Sénégal : Après de nouveaux drames, Kolda suspend les manifestations liées au Kankourang

Deux violents incidents survenus le dimanche 21 septembre ont relancé le débat autour de la sécurité des cérémonies traditionnelles. À Ngaparou, un Kankourang a été tué, tandis qu’à Colobane (Ziguinchor) un jeune d’une vingtaine d’années a été grièvement blessé à l’arme blanche lors d’un Diambadong. Le même jour à Kolda, un jeune en vacances a perdu la vie après une altercation dans un « lavage ». Face à cette série d’événements, le préfet de Kolda a annoncé la suspension des manifestations culturelles liées au Kankourang sur la voie publique.

Des violences qui entraînent une décision administrative

Le préfet du département de Kolda a signé, ce 22 septembre 2025, un arrêté interdisant toute organisation de cérémonies de Kankourang dans l’espace public. Selon ce texte, la mesure se justifie par des troubles récurrents à l’ordre public, des blocages de la circulation et surtout l’usage d’armes blanches ou d’objets contondants qui ont déjà causé la mort. L’arrêté stipule que toute infraction à cette décision entraînera des sanctions prévues par la loi, avec le commissaire central chargé de sa mise en œuvre. L’autorité territoriale insiste sur le fait que la sécurité des citoyens et la tranquillité de la vie sociale passent avant la tenue de ces rassemblements.

Le même week-end, plusieurs incidents distincts sont venus accentuer les inquiétudes. À Ngaparou, un Kankourang a trouvé la mort, tandis qu’à Colobane un jeune a été poignardé lors d’un Diambadong et hospitalisé en soins intensifs. À Kolda, un vacancier a succombé à ses blessures après une rixe similaire. Les auteurs présumés des agressions ont été interpellés, et des enquêtes sont ouvertes. Ces drames alimentent le débat sur les limites à fixer entre liberté culturelle et protection de l’ordre public.
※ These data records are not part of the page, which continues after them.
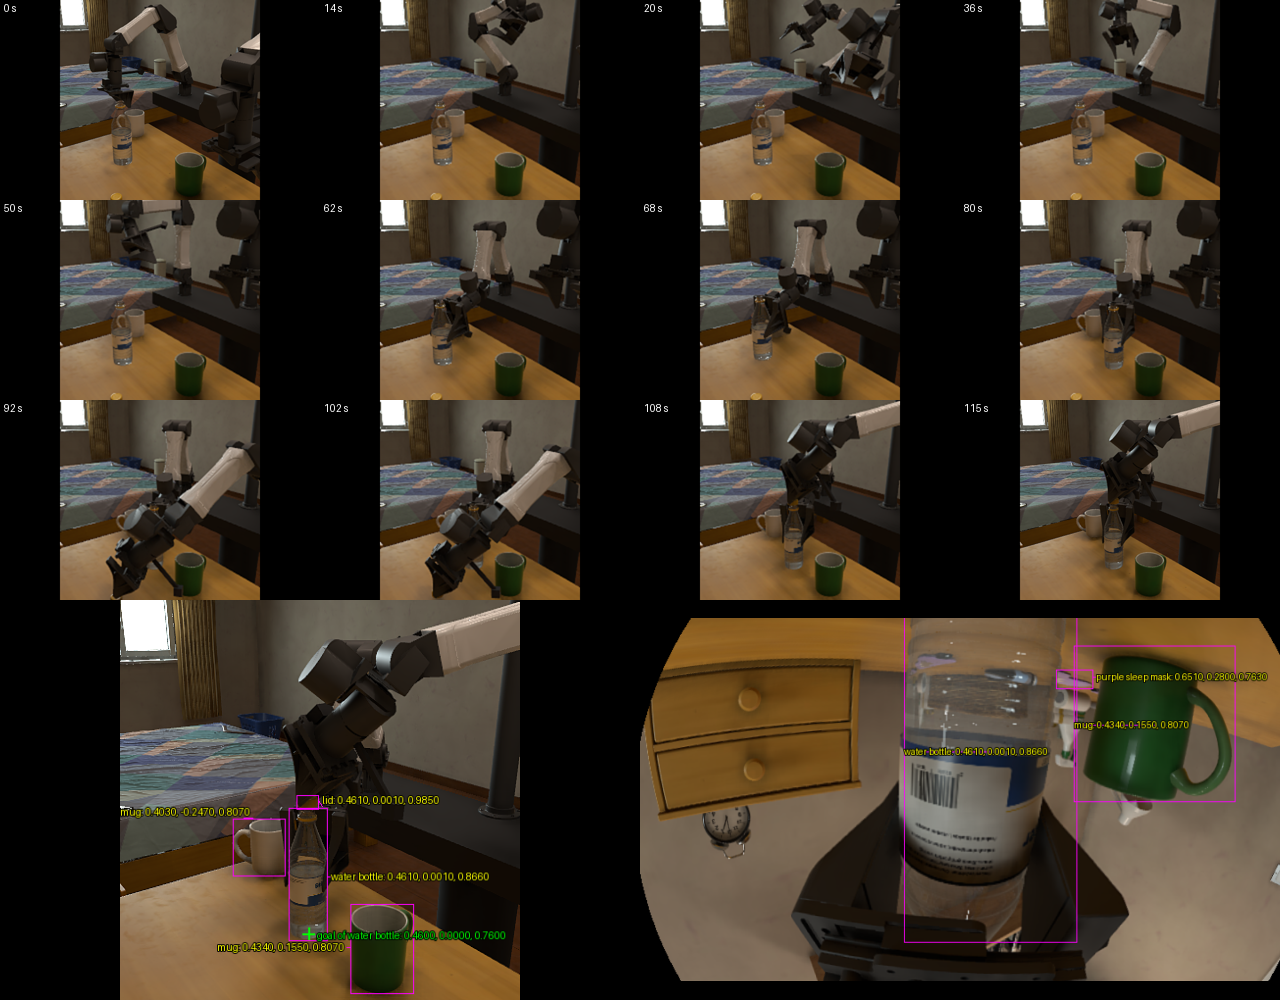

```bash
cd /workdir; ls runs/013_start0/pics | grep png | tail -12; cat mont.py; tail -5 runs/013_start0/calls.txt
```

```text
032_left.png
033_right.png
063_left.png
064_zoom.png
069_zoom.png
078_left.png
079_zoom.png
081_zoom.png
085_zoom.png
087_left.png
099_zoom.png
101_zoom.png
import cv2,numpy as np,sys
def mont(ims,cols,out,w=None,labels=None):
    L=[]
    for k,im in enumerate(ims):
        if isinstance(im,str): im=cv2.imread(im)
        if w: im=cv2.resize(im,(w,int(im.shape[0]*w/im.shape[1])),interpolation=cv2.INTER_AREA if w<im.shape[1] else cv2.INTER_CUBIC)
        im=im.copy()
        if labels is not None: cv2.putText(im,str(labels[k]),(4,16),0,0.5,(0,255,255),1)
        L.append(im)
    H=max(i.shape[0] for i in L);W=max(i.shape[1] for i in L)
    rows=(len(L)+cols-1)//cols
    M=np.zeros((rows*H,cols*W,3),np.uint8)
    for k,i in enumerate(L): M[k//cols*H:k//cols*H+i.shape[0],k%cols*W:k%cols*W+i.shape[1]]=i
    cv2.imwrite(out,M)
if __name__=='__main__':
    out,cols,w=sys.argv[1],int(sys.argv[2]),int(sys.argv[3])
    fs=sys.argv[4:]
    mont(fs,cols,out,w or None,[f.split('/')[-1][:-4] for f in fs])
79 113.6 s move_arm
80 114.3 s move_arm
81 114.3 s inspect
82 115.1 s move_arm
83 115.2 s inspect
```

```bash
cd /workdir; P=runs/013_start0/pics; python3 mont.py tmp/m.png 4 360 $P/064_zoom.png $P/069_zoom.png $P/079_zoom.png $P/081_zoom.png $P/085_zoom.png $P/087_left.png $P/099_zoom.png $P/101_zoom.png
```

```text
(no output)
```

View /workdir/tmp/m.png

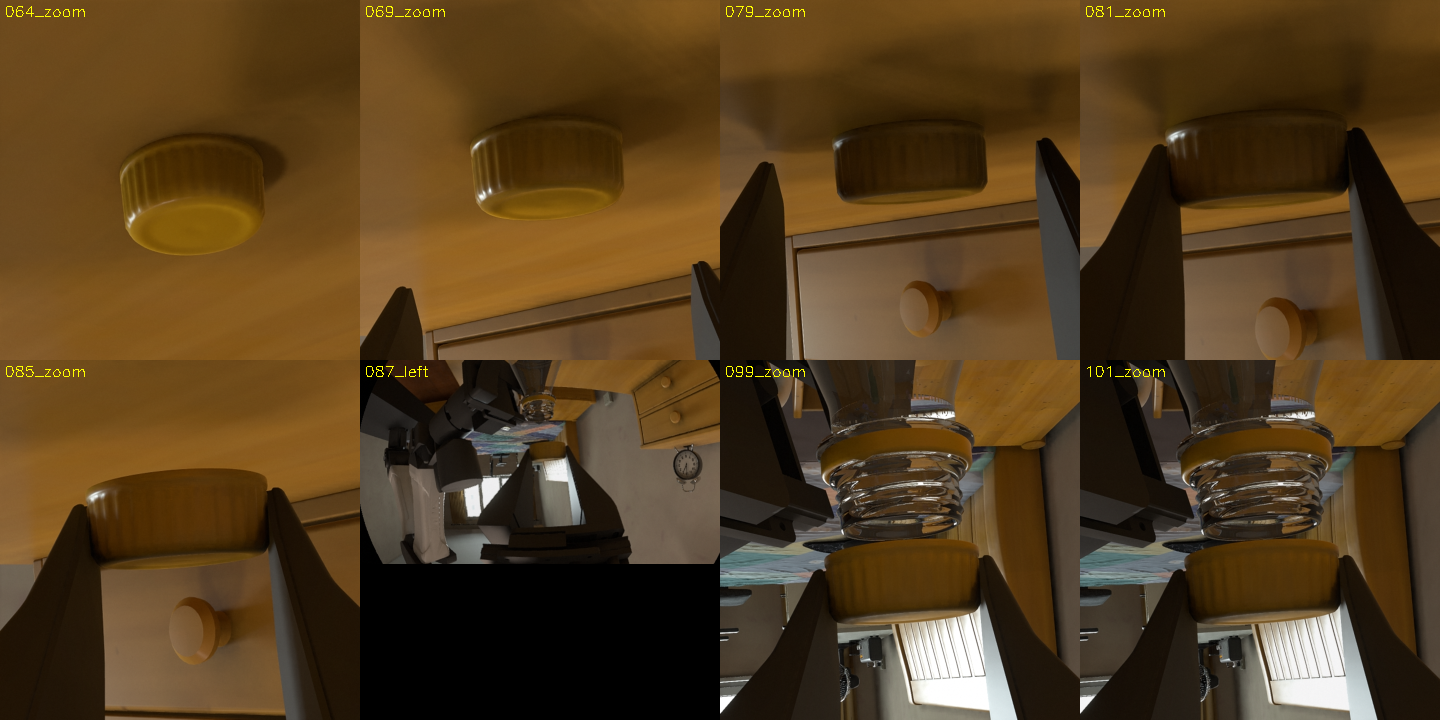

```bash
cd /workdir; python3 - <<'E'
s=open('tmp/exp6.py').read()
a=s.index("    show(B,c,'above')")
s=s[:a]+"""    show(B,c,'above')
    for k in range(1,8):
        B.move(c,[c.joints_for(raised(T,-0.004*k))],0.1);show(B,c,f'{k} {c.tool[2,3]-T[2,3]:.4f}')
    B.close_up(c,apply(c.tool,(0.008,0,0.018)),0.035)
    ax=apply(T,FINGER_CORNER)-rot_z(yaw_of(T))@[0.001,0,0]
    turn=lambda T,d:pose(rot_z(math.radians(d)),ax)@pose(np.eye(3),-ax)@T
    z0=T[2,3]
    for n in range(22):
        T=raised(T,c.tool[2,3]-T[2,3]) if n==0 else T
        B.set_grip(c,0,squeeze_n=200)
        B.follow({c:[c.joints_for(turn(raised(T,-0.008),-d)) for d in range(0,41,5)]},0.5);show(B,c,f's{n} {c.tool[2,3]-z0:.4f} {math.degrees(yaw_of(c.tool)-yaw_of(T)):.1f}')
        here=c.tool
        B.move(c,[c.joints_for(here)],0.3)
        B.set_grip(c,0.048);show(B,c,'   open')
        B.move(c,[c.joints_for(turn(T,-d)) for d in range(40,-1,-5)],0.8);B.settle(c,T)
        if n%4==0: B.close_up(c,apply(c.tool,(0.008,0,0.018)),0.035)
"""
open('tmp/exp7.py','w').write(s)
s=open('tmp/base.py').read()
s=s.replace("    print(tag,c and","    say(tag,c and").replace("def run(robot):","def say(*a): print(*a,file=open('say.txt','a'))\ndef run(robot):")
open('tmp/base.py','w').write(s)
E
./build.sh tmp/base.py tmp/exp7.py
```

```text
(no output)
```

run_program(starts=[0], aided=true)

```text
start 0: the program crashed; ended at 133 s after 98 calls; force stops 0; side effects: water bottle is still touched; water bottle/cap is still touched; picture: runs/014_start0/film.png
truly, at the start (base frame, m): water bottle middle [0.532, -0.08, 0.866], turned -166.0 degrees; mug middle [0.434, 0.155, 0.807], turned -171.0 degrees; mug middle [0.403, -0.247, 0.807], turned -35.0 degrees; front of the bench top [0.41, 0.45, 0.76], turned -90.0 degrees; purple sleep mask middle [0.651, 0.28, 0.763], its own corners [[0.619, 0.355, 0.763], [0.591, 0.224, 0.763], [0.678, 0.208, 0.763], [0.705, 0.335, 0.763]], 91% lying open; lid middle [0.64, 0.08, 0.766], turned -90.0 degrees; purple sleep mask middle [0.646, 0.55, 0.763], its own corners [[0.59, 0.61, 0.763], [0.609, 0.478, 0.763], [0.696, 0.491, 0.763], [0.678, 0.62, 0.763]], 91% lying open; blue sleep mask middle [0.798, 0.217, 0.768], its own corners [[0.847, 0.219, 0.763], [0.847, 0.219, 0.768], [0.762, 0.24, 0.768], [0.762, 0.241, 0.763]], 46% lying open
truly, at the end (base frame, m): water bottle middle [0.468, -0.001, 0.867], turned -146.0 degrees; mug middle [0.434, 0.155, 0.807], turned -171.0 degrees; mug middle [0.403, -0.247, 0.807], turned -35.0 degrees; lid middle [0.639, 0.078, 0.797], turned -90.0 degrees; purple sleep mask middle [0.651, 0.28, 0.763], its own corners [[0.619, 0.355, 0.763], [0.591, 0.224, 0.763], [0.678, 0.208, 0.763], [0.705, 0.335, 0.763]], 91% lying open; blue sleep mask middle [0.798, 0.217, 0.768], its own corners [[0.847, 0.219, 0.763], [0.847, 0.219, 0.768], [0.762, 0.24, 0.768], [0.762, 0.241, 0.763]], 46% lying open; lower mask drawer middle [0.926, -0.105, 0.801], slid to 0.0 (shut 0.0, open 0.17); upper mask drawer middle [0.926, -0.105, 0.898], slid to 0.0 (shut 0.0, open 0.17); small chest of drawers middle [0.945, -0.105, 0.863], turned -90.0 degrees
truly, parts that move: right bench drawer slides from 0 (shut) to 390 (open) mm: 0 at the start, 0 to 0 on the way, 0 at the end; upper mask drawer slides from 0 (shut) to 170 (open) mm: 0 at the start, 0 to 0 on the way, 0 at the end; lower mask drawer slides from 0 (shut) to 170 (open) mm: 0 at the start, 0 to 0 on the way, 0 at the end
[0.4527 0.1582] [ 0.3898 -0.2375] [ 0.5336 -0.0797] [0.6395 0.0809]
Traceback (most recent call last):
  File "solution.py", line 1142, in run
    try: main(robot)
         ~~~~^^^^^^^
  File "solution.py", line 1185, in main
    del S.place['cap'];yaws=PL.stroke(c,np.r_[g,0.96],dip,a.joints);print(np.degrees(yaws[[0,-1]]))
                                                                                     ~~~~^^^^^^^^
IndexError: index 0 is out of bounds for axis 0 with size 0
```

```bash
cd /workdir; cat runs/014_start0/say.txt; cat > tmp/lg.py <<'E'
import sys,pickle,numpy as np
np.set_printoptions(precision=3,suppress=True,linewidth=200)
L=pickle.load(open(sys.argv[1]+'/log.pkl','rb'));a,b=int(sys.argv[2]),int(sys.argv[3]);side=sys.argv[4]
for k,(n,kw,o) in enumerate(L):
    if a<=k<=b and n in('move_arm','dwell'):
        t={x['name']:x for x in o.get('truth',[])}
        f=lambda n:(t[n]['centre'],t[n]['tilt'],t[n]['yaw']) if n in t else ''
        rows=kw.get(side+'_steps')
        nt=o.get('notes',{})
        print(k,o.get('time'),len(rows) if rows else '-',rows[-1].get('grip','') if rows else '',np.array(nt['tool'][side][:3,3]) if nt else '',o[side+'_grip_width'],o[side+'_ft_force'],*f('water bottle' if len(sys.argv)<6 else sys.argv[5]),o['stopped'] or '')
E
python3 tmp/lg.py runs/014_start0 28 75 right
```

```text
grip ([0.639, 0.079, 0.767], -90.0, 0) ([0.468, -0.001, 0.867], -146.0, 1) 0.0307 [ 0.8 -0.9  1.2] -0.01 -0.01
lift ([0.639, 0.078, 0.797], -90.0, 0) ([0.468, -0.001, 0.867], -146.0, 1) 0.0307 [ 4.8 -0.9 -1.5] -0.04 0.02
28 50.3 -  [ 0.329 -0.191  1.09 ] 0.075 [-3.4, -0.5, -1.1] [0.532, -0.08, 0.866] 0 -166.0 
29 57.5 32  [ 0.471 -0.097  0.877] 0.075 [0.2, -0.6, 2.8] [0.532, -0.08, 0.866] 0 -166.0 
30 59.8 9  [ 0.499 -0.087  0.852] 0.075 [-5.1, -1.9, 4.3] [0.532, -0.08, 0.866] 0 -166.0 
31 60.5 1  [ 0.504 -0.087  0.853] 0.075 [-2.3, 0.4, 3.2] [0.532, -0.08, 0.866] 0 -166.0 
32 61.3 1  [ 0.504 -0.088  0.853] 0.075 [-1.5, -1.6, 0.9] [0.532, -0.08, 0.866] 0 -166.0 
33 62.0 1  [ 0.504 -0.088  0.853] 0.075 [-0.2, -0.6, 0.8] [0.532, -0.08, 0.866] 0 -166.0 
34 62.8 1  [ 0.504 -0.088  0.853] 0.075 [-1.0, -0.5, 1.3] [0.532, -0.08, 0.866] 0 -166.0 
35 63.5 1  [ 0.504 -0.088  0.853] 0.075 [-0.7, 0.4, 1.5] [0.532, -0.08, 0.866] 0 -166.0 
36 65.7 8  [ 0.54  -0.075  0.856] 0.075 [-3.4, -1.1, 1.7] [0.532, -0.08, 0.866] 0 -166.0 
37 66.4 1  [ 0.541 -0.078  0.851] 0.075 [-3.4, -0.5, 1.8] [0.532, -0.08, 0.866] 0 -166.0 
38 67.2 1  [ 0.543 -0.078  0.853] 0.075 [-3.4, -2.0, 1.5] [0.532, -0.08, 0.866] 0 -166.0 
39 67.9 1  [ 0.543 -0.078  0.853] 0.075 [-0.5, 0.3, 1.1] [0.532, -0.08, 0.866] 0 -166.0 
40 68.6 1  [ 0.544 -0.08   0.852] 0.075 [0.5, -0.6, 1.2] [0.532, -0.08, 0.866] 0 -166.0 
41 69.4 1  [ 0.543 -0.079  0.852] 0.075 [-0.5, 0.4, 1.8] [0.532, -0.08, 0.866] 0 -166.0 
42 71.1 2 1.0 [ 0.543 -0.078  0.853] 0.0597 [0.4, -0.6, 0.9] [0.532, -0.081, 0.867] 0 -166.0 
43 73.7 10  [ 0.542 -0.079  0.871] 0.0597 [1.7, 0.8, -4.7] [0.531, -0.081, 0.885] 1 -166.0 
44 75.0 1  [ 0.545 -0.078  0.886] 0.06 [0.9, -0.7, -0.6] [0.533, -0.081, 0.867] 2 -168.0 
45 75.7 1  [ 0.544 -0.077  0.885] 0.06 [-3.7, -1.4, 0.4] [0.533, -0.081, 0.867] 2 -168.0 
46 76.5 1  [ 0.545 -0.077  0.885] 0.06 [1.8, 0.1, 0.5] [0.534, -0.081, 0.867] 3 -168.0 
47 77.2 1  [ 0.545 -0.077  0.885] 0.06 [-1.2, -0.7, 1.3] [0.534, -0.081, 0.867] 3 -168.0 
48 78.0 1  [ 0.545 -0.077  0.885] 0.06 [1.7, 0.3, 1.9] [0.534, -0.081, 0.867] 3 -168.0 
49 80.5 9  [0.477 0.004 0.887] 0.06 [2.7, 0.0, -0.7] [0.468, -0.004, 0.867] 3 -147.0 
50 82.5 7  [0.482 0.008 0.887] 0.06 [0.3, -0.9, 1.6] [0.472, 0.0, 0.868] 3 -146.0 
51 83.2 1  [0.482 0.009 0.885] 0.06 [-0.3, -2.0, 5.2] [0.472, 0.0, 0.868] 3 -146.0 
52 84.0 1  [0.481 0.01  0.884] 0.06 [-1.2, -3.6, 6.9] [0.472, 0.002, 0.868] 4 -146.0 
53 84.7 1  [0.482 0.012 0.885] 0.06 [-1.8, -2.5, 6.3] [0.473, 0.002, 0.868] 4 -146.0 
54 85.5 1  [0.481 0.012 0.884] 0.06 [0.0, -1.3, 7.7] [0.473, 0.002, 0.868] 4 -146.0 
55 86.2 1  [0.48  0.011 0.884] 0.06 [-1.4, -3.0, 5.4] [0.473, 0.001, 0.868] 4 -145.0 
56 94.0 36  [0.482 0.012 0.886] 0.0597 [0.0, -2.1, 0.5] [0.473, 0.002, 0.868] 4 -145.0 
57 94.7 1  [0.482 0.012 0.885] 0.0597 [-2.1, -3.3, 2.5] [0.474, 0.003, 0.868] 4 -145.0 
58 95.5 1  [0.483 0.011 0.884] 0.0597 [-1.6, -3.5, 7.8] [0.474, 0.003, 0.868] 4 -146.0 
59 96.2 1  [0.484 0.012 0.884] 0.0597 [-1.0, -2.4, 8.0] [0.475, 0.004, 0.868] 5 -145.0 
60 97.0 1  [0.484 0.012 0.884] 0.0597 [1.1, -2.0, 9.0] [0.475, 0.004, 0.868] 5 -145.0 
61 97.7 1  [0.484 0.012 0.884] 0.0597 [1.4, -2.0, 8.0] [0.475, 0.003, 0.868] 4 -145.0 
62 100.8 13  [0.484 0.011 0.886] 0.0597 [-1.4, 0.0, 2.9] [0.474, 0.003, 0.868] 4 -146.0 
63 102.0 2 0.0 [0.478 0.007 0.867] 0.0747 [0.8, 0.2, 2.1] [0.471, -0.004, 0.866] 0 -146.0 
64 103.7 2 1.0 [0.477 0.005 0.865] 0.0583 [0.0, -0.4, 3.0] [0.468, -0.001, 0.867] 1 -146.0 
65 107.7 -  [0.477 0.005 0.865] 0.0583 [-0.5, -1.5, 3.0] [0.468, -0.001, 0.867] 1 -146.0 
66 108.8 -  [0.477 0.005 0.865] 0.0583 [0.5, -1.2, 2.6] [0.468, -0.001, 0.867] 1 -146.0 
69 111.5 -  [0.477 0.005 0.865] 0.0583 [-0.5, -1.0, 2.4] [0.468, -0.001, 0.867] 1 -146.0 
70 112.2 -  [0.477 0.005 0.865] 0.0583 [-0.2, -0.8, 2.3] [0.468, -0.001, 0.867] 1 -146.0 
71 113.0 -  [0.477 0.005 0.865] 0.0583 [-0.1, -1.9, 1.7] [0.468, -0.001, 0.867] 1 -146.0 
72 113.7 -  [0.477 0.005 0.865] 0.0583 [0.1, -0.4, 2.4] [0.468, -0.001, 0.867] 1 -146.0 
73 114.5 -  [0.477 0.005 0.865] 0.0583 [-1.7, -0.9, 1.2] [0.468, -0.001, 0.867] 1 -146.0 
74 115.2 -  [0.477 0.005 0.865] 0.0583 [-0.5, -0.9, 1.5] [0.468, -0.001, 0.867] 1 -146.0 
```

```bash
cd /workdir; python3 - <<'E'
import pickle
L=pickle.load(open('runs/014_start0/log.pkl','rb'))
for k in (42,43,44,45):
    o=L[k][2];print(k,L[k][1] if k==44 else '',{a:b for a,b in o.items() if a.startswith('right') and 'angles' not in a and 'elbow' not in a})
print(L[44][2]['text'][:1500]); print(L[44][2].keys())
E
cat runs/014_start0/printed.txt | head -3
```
Une tradition reconnue mais sous tension

Le Kankourang occupe une place essentielle dans les rites d’initiation des communautés mandingues, notamment en Casamance et en Gambie. Il est à la fois symbole de protection et de discipline pour les jeunes initiés. Sa valeur culturelle est largement reconnue : en 2005, l’UNESCO a proclamé le Kankourang mandingue du Sénégal et de la Gambie chef-d’œuvre du patrimoine oral et immatériel de l’humanité. Trois ans plus tard, en 2008, il a été inscrit sur la Liste représentative du patrimoine culturel immatériel de l’humanité. Cette reconnaissance consacre la richesse de la tradition mais ne fait pas disparaître les tensions liées à sa pratique dans l’espace public.

La récente interdiction à Kolda pose donc la question de la conciliation entre préservation du patrimoine et impératifs sécuritaires. Certains acteurs culturels appellent déjà à un encadrement plus strict plutôt qu’à une suspension pure et simple, un débat qui pourrait s’élargir au niveau national.

La décision du préfet reste en vigueur jusqu’à nouvel ordre, dans l’attente de solutions jugées plus adaptées par les autorités et les communautés.